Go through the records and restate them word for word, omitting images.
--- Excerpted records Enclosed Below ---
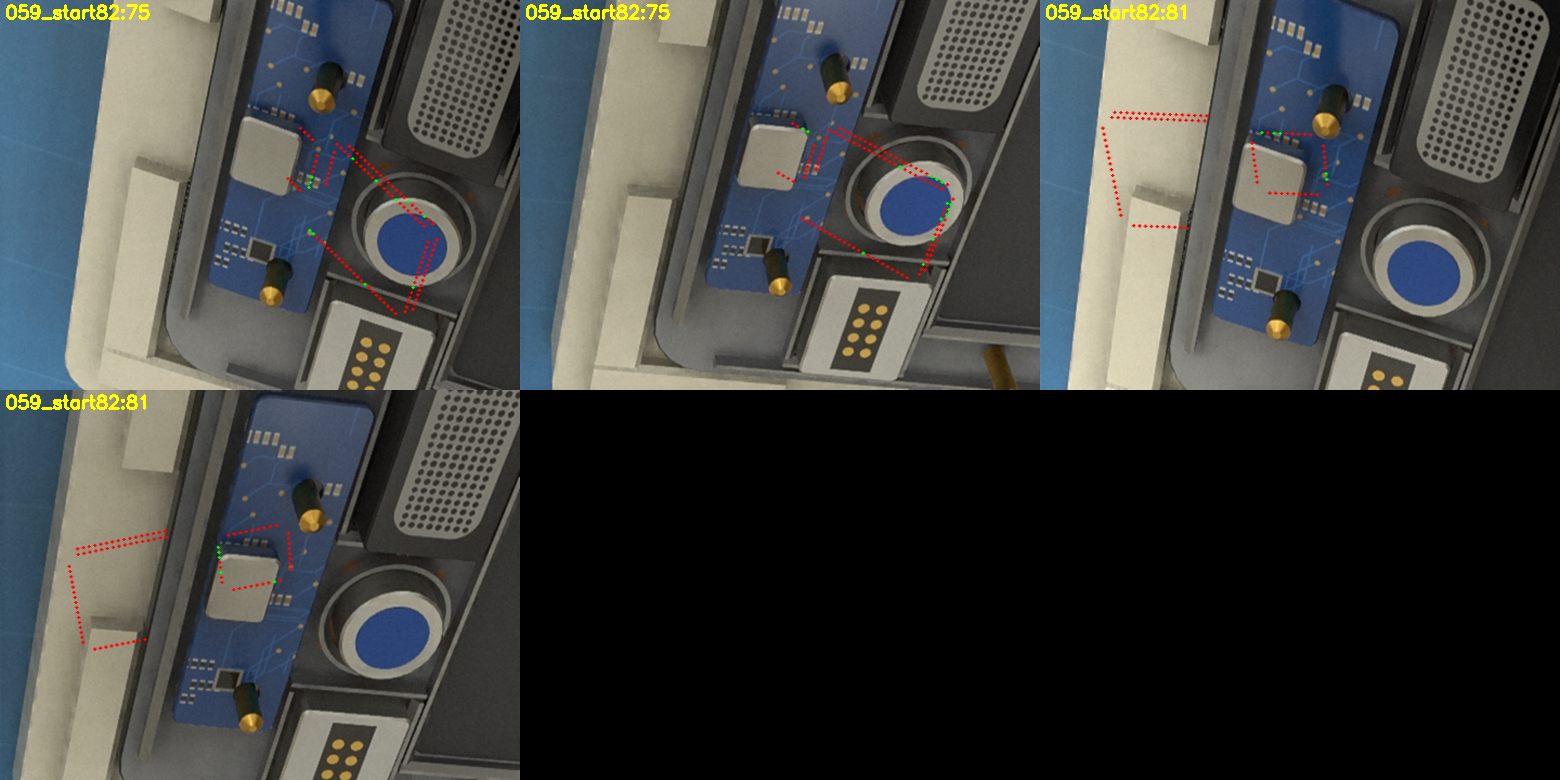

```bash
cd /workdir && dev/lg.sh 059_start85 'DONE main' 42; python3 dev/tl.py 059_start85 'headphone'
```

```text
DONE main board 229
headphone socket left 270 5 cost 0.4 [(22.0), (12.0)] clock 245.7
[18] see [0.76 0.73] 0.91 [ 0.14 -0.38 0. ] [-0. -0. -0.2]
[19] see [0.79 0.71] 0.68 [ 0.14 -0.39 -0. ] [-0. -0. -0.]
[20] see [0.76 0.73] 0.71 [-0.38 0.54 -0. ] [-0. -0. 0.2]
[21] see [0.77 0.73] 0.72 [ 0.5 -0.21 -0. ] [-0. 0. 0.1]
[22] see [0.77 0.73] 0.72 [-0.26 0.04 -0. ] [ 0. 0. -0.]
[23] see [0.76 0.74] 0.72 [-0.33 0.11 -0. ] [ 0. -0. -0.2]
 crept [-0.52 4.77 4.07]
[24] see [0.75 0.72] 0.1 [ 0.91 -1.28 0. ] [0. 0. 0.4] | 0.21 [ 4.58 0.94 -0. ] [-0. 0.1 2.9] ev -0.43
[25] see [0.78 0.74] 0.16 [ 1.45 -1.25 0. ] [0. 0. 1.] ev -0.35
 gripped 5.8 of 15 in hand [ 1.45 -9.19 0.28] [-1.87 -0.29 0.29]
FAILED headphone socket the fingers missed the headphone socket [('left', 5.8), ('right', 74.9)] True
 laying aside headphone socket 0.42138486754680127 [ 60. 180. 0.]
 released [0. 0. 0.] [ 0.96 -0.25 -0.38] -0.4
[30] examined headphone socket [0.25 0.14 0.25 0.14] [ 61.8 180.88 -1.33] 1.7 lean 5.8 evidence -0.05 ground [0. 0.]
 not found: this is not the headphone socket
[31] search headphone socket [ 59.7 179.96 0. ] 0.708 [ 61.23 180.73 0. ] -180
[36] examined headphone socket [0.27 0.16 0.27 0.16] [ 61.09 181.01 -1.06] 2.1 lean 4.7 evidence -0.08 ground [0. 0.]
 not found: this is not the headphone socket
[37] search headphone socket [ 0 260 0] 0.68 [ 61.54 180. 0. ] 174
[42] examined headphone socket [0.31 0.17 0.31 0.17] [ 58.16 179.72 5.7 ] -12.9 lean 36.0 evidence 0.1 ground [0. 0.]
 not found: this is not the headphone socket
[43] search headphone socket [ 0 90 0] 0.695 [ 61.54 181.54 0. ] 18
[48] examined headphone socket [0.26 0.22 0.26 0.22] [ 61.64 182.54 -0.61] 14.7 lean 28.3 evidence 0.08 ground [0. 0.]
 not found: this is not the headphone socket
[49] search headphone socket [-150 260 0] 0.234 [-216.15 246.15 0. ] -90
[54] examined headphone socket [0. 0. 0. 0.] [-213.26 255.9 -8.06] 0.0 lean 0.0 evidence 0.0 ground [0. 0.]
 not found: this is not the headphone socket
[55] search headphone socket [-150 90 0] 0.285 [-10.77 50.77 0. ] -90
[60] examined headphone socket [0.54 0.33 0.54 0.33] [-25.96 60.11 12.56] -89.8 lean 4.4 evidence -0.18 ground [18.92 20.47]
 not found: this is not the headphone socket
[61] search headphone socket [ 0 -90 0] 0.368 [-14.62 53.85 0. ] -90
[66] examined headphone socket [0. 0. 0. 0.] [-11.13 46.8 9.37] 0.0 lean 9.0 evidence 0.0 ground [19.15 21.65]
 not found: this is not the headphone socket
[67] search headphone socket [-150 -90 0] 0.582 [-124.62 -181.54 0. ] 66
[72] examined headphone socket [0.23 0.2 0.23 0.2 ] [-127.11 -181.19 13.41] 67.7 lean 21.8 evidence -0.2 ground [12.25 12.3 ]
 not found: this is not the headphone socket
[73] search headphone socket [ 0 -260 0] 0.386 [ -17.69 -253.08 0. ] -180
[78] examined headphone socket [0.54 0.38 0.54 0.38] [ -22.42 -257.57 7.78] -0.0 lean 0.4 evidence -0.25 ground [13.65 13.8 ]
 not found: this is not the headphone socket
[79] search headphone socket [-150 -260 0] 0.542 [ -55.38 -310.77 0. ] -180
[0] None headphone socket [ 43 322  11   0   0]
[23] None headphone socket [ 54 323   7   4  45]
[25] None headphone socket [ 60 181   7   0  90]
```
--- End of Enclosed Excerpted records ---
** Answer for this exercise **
```bash
cd /workdir && dev/lg.sh 059_start85 'DONE main' 42; python3 dev/tl.py 059_start85 'headphone'
```

```text
DONE main board 229
headphone socket left 270 5 cost 0.4 [(22.0), (12.0)] clock 245.7
[18] see [0.76 0.73] 0.91 [ 0.14 -0.38 0. ] [-0. -0. -0.2]
[19] see [0.79 0.71] 0.68 [ 0.14 -0.39 -0. ] [-0. -0. -0.]
[20] see [0.76 0.73] 0.71 [-0.38 0.54 -0. ] [-0. -0. 0.2]
[21] see [0.77 0.73] 0.72 [ 0.5 -0.21 -0. ] [-0. 0. 0.1]
[22] see [0.77 0.73] 0.72 [-0.26 0.04 -0. ] [ 0. 0. -0.]
[23] see [0.76 0.74] 0.72 [-0.33 0.11 -0. ] [ 0. -0. -0.2]
 crept [-0.52 4.77 4.07]
[24] see [0.75 0.72] 0.1 [ 0.91 -1.28 0. ] [0. 0. 0.4] | 0.21 [ 4.58 0.94 -0. ] [-0. 0.1 2.9] ev -0.43
[25] see [0.78 0.74] 0.16 [ 1.45 -1.25 0. ] [0. 0. 1.] ev -0.35
 gripped 5.8 of 15 in hand [ 1.45 -9.19 0.28] [-1.87 -0.29 0.29]
FAILED headphone socket the fingers missed the headphone socket [('left', 5.8), ('right', 74.9)] True
 laying aside headphone socket 0.42138486754680127 [ 60. 180. 0.]
 released [0. 0. 0.] [ 0.96 -0.25 -0.38] -0.4
[30] examined headphone socket [0.25 0.14 0.25 0.14] [ 61.8 180.88 -1.33] 1.7 lean 5.8 evidence -0.05 ground [0. 0.]
 not found: this is not the headphone socket
[31] search headphone socket [ 59.7 179.96 0. ] 0.708 [ 61.23 180.73 0. ] -180
[36] examined headphone socket [0.27 0.16 0.27 0.16] [ 61.09 181.01 -1.06] 2.1 lean 4.7 evidence -0.08 ground [0. 0.]
 not found: this is not the headphone socket
[37] search headphone socket [ 0 260 0] 0.68 [ 61.54 180. 0. ] 174
[42] examined headphone socket [0.31 0.17 0.31 0.17] [ 58.16 179.72 5.7 ] -12.9 lean 36.0 evidence 0.1 ground [0. 0.]
 not found: this is not the headphone socket
[43] search headphone socket [ 0 90 0] 0.695 [ 61.54 181.54 0. ] 18
[48] examined headphone socket [0.26 0.22 0.26 0.22] [ 61.64 182.54 -0.61] 14.7 lean 28.3 evidence 0.08 ground [0. 0.]
 not found: this is not the headphone socket
[49] search headphone socket [-150 260 0] 0.234 [-216.15 246.15 0. ] -90
[54] examined headphone socket [0. 0. 0. 0.] [-213.26 255.9 -8.06] 0.0 lean 0.0 evidence 0.0 ground [0. 0.]
 not found: this is not the headphone socket
[55] search headphone socket [-150 90 0] 0.285 [-10.77 50.77 0. ] -90
[60] examined headphone socket [0.54 0.33 0.54 0.33] [-25.96 60.11 12.56] -89.8 lean 4.4 evidence -0.18 ground [18.92 20.47]
 not found: this is not the headphone socket
[61] search headphone socket [ 0 -90 0] 0.368 [-14.62 53.85 0. ] -90
[66] examined headphone socket [0. 0. 0. 0.] [-11.13 46.8 9.37] 0.0 lean 9.0 evidence 0.0 ground [19.15 21.65]
 not found: this is not the headphone socket
[67] search headphone socket [-150 -90 0] 0.582 [-124.62 -181.54 0. ] 66
[72] examined headphone socket [0.23 0.2 0.23 0.2 ] [-127.11 -181.19 13.41] 67.7 lean 21.8 evidence -0.2 ground [12.25 12.3 ]
 not found: this is not the headphone socket
[73] search headphone socket [ 0 -260 0] 0.386 [ -17.69 -253.08 0. ] -180
[78] examined headphone socket [0.54 0.38 0.54 0.38] [ -22.42 -257.57 7.78] -0.0 lean 0.4 evidence -0.25 ground [13.65 13.8 ]
 not found: this is not the headphone socket
[79] search headphone socket [-150 -260 0] 0.542 [ -55.38 -310.77 0. ] -180
[0] None headphone socket [ 43 322  11   0   0]
[23] None headphone socket [ 54 323   7   4  45]
[25] None headphone socket [ 60 181   7   0  90]
```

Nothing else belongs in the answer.